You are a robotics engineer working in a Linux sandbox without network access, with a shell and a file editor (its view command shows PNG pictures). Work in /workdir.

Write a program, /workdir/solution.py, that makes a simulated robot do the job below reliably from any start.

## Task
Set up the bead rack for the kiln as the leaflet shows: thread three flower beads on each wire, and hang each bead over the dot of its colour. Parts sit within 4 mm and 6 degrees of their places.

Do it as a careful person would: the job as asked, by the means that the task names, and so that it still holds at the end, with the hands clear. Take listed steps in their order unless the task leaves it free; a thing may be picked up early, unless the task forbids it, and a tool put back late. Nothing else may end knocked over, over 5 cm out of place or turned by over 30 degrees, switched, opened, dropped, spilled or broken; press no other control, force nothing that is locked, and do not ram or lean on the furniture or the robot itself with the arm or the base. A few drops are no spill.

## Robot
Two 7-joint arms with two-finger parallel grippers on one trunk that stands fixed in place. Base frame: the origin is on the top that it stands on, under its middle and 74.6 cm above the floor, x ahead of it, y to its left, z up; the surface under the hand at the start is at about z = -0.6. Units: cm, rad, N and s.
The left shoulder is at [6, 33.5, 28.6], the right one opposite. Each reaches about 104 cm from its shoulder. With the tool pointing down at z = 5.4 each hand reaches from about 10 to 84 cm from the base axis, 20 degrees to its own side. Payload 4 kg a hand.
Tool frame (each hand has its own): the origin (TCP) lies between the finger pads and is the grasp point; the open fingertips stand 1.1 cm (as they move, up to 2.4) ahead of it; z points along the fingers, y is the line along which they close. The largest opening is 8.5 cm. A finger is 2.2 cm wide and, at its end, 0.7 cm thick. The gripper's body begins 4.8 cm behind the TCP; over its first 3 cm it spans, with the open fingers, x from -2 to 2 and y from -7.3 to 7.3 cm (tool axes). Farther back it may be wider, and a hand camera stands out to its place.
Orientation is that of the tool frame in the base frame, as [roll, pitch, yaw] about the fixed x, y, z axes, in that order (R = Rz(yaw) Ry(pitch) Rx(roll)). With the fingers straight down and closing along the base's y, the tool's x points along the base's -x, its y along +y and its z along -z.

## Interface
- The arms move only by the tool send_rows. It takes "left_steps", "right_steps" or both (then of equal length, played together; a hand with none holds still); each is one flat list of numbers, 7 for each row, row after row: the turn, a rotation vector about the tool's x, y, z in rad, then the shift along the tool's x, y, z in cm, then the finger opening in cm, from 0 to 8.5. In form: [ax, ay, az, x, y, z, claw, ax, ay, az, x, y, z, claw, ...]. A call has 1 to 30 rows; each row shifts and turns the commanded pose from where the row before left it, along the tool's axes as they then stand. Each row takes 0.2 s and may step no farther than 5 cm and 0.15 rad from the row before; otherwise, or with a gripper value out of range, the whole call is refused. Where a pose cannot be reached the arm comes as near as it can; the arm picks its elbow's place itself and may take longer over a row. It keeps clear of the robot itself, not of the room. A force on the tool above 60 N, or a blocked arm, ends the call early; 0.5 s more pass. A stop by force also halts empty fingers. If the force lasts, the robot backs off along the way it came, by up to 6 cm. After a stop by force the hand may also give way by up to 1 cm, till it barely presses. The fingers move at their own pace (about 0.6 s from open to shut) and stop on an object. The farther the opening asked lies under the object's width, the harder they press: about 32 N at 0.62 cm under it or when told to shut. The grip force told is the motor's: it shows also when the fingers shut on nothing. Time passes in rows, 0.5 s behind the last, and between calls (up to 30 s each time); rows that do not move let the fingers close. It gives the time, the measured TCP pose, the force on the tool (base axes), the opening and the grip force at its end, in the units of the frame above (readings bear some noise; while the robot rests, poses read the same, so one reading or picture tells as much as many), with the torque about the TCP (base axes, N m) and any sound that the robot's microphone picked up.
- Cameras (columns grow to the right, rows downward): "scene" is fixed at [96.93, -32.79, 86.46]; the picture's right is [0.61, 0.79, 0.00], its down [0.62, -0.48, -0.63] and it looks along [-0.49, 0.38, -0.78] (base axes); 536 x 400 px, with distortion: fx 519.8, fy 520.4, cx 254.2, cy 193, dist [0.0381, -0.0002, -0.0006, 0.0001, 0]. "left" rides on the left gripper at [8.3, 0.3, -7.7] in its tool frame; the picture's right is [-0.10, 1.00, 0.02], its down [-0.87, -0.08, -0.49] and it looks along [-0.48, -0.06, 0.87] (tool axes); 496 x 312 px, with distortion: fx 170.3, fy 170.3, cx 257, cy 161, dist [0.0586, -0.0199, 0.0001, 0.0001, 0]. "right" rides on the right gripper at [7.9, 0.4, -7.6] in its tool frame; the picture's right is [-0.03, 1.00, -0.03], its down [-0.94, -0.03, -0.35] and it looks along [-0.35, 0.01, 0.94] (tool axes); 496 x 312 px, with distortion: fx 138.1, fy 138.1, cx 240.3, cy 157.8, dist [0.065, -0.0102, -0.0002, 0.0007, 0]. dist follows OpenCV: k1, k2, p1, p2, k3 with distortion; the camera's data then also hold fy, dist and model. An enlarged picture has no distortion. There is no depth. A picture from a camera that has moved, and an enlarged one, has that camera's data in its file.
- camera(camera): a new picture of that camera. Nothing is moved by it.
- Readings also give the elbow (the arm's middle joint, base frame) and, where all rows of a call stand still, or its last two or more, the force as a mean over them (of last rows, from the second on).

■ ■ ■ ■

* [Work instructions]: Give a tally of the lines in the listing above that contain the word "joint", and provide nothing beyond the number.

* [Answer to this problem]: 2